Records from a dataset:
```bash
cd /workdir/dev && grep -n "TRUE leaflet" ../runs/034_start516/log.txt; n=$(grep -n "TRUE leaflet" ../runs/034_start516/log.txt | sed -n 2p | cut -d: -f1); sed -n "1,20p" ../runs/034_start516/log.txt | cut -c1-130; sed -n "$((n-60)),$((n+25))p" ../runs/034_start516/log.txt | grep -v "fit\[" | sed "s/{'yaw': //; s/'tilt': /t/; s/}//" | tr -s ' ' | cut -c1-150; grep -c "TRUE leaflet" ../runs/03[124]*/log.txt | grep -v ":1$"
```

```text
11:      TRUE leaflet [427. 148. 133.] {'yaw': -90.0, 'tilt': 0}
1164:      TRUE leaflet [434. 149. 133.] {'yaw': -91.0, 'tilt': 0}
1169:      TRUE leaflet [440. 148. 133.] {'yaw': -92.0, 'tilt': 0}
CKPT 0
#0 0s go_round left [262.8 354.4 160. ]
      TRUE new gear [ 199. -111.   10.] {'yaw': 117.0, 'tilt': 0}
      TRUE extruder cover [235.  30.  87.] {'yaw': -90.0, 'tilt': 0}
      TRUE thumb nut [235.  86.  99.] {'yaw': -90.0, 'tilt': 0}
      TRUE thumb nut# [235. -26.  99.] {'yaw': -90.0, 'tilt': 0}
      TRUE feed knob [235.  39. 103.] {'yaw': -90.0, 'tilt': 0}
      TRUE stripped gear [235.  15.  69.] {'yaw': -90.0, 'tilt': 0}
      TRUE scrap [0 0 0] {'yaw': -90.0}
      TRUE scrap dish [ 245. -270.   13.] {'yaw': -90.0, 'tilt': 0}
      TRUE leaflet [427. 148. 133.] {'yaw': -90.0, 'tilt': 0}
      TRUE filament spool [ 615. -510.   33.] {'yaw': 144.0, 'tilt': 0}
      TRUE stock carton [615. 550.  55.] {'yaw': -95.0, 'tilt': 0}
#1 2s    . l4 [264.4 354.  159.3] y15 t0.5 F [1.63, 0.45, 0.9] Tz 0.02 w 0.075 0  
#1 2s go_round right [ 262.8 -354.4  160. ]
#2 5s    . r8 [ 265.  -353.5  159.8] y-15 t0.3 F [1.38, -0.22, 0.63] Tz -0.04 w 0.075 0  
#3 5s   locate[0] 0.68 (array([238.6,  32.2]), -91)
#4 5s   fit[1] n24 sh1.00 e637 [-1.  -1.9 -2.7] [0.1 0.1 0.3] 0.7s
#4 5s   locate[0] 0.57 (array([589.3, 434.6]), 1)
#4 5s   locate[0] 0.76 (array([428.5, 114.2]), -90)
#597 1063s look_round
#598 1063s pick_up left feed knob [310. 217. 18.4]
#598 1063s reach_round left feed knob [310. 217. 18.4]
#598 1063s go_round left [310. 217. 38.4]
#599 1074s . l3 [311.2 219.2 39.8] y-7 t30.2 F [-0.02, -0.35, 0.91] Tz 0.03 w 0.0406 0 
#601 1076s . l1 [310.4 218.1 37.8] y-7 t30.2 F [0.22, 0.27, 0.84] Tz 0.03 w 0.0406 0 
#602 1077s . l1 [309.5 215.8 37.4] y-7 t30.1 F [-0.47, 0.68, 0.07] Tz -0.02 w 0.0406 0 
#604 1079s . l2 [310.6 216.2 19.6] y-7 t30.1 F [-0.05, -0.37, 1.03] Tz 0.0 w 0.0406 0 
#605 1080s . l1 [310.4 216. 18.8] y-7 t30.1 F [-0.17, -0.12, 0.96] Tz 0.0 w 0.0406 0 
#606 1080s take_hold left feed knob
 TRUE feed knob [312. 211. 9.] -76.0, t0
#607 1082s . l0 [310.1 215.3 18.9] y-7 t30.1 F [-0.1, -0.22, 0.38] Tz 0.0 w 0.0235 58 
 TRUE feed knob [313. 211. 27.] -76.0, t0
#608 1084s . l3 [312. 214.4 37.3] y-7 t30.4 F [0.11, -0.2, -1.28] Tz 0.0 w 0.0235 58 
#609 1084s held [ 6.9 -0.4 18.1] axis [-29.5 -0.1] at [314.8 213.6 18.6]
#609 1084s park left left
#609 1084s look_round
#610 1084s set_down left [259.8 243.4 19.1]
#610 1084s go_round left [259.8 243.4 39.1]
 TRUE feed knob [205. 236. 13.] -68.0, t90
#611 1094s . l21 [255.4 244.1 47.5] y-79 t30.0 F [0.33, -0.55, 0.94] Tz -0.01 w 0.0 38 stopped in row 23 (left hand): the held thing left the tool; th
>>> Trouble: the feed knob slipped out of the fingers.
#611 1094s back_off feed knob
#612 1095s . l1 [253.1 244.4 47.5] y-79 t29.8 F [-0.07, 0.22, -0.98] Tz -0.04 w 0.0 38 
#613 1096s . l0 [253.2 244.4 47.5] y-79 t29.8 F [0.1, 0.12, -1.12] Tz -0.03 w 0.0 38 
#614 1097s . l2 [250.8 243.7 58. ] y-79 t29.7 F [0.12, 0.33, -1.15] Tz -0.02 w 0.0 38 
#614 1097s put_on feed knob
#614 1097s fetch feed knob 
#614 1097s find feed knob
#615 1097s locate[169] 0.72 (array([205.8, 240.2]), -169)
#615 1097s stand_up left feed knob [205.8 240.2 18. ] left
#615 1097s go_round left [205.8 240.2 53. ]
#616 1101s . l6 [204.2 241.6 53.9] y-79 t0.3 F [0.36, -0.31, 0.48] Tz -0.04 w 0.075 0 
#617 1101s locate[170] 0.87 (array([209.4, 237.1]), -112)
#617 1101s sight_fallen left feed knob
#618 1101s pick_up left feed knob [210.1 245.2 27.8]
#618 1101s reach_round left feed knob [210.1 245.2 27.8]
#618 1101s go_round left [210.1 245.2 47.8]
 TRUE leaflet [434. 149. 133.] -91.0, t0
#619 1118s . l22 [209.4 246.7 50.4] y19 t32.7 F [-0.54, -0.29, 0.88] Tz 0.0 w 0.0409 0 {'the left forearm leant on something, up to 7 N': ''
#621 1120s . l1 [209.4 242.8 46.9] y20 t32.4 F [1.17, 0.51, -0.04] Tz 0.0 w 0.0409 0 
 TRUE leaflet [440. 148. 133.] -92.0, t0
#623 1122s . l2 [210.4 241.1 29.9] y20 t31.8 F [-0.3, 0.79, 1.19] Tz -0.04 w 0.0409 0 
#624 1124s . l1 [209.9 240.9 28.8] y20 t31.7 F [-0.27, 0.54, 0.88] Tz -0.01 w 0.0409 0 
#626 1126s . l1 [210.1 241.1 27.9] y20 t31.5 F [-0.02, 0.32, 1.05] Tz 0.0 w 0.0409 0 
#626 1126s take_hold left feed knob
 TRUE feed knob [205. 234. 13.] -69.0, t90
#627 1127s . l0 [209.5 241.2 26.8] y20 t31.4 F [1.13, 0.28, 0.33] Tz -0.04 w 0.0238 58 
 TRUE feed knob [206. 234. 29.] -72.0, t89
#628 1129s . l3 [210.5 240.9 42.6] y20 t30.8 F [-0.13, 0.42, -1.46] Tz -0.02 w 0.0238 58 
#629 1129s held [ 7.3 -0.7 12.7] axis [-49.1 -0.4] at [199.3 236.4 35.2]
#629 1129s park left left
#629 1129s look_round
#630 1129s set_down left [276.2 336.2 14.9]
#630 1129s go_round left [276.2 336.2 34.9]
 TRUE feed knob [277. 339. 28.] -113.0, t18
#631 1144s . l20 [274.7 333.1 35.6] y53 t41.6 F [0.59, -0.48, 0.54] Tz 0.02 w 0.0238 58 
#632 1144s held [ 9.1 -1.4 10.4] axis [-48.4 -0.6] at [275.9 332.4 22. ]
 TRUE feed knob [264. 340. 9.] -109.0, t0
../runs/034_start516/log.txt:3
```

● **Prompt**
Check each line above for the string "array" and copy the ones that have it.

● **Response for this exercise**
#3 5s   locate[0] 0.68 (array([238.6,  32.2]), -91)
#4 5s   locate[0] 0.57 (array([589.3, 434.6]), 1)
#4 5s   locate[0] 0.76 (array([428.5, 114.2]), -90)
#615 1097s locate[169] 0.72 (array([205.8, 240.2]), -169)
#617 1101s locate[170] 0.87 (array([209.4, 237.1]), -112)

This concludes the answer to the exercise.